In cycle 1, 28 patients received irinotecan plus 1,000 mg oral-activated charcoal (AC) plus 25 ml water the evening before irinotecan and then three times per day for 48 hours after, on an empty stomach. In cycle 2, 24 patients received irinotecan without AC.

This study reported on 52 patients with advanced colorectal cancer receiving 125 mg/m² irinotecan weekly for four weeks with two weeks of rest.

This was a prospective, nonrandomized trial; patients served as their own controls.

• Patient diaries were used to record diarrhea frequency and grading using the National Cancer Institute (NCI) Common Toxicity Criteria (CTC) and daily loperamide use.
• Research nurses closely monitored compliance with the loperamide regimen (4 mg at first onset of delayed diarrhea and then 2 mg every 2 hours, 4 mg every 4 hours at night, until patient was diarrhea free for 12 hours) by inspection of provided diaries.

• Administration of AC with irinotecan in cycle 1 was associated with
  • Decreased grade 3 and 4 diarrhea
  • Decreased loperamide use
  • Increased irinotecan dose intensity.
• In cycle 1, 7.1% of patients recorded grade 3-4 diarrhea.
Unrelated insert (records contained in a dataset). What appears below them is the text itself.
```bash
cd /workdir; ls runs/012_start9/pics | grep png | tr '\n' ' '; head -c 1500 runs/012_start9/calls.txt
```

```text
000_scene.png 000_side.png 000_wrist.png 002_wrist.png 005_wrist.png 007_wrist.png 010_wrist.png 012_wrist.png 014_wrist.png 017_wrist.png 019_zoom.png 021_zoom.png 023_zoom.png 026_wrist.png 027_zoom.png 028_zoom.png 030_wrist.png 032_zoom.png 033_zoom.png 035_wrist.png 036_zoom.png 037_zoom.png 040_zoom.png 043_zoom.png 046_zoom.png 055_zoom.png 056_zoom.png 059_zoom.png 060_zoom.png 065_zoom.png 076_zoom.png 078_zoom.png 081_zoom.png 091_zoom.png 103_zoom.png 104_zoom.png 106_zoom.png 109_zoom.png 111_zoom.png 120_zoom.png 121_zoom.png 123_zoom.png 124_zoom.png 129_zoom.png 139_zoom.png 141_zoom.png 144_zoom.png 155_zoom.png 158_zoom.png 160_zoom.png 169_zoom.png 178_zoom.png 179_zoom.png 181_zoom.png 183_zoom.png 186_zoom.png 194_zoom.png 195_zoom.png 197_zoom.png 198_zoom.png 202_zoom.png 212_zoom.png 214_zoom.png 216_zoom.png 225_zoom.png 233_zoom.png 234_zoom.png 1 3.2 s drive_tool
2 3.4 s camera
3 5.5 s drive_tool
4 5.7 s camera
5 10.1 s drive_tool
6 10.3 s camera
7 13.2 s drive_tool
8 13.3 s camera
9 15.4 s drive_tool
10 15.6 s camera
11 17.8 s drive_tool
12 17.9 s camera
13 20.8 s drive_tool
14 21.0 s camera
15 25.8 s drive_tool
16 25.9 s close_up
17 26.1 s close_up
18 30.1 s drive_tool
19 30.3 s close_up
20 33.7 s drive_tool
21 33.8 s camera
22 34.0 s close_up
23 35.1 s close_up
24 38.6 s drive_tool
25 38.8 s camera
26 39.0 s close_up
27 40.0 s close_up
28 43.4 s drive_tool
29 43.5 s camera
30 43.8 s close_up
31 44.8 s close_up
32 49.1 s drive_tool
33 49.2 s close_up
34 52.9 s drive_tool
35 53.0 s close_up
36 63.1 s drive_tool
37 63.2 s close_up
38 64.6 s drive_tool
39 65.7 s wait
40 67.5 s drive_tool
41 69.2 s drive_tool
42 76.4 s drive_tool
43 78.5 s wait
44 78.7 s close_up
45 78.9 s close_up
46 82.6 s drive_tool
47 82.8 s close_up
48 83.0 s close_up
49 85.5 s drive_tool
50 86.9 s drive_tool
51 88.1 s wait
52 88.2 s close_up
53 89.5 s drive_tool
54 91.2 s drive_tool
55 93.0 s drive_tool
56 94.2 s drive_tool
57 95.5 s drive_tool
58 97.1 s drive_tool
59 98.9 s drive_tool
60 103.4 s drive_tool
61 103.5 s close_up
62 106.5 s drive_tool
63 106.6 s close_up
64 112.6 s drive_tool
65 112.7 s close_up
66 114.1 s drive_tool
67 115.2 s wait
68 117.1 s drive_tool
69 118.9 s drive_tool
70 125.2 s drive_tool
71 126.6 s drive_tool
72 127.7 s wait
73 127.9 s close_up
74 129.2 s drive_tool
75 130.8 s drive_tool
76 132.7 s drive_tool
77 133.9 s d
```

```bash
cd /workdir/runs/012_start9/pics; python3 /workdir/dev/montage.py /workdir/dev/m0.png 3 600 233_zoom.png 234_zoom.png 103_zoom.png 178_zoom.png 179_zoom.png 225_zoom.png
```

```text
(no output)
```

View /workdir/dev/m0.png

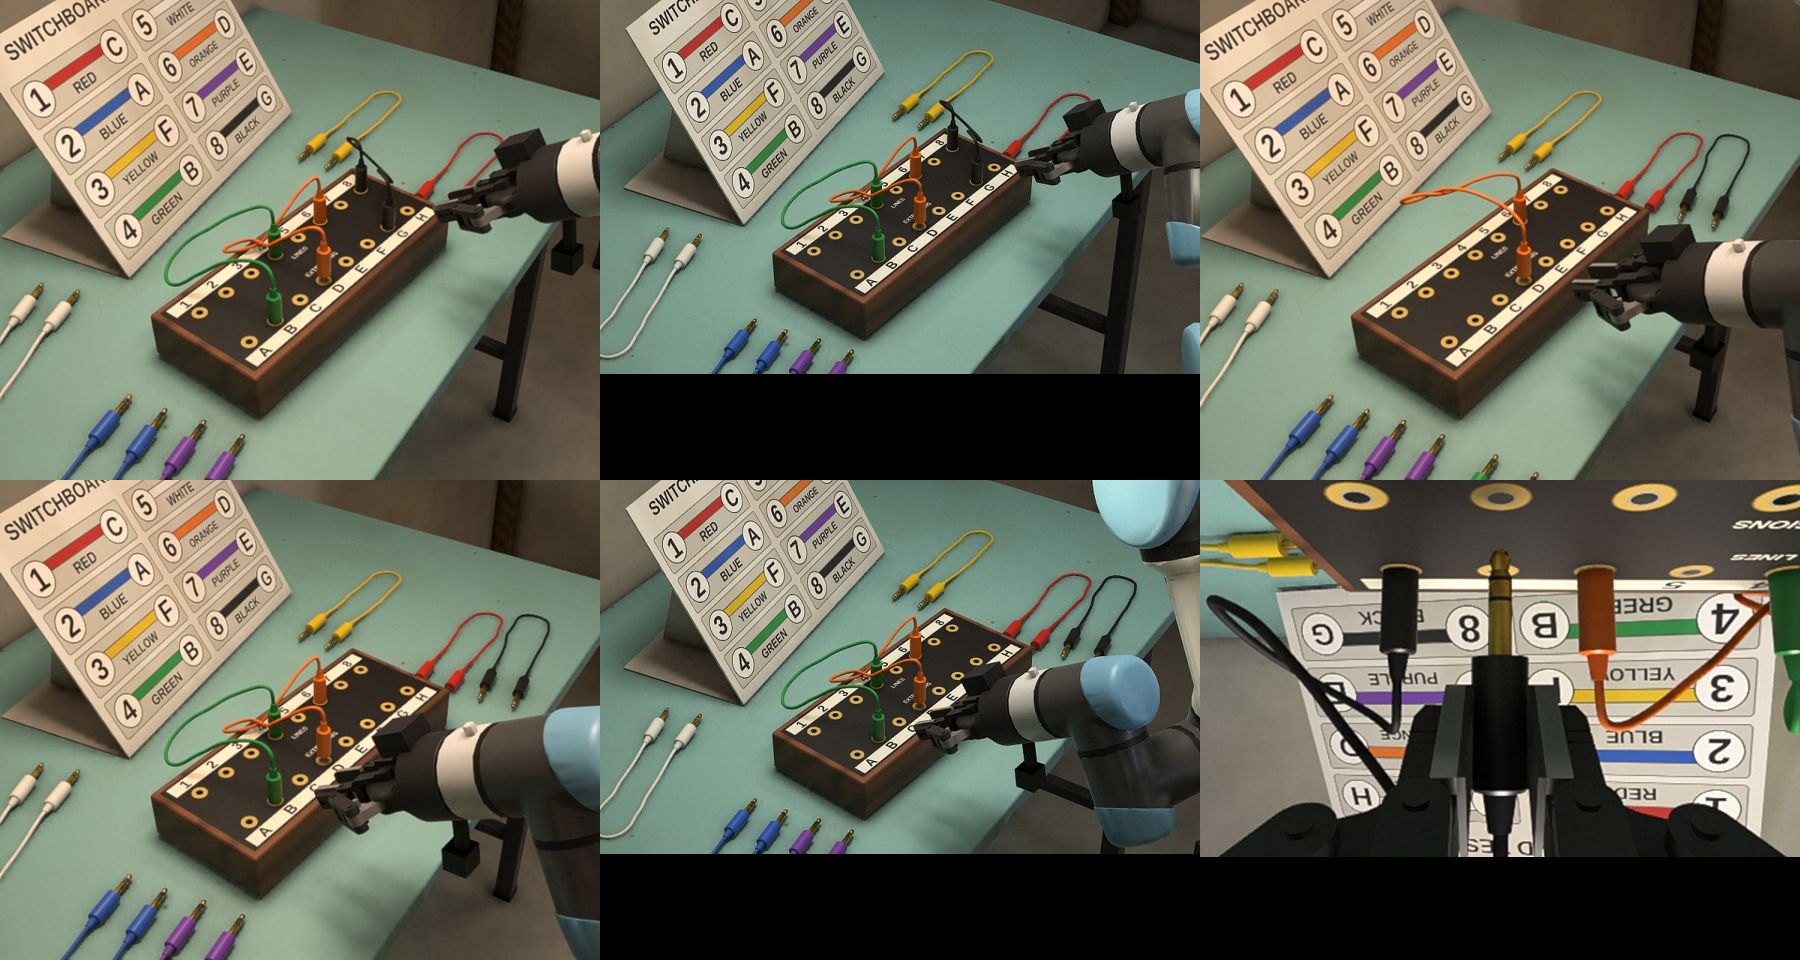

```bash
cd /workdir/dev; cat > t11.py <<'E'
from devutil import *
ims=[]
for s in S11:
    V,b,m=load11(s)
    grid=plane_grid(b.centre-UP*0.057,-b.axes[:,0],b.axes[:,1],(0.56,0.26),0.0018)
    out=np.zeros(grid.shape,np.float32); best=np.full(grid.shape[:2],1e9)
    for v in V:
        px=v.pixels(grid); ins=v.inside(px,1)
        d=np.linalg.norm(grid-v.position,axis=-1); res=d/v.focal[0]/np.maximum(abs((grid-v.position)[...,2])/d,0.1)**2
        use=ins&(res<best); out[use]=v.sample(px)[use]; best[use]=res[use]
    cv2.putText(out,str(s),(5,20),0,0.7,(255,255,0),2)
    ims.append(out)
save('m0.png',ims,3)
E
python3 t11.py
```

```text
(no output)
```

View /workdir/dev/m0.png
In cycle 2, 25% of patients recorded grade 3-4 diarrhea.
• In cycle 1, 46.1% of patients recorded grade 0 diarrhea. In cycle 2, 20.8% of patients recorded grade 0 diarrhea.
• In cycle 1, 98% of patients received their planned doses. In cycle 2, 70% of patients received their planned doses.
• In cycle 1, 25% of patients received more than 10 loperamide cycles. In cycle 2, 54% of patients received more than 10 loperamide cycles.

Any statistical comparison in the efficacy parameters defined in the trial would be associated with large confidence intervals.

• The sample size was small.
• Patients acted as their own controls.
• Irinotecan dose reductions and supportive care are complex.

This was an exploratory trial with small patient numbers; results are hypothesis-generating and require additional confirmation in a larger study.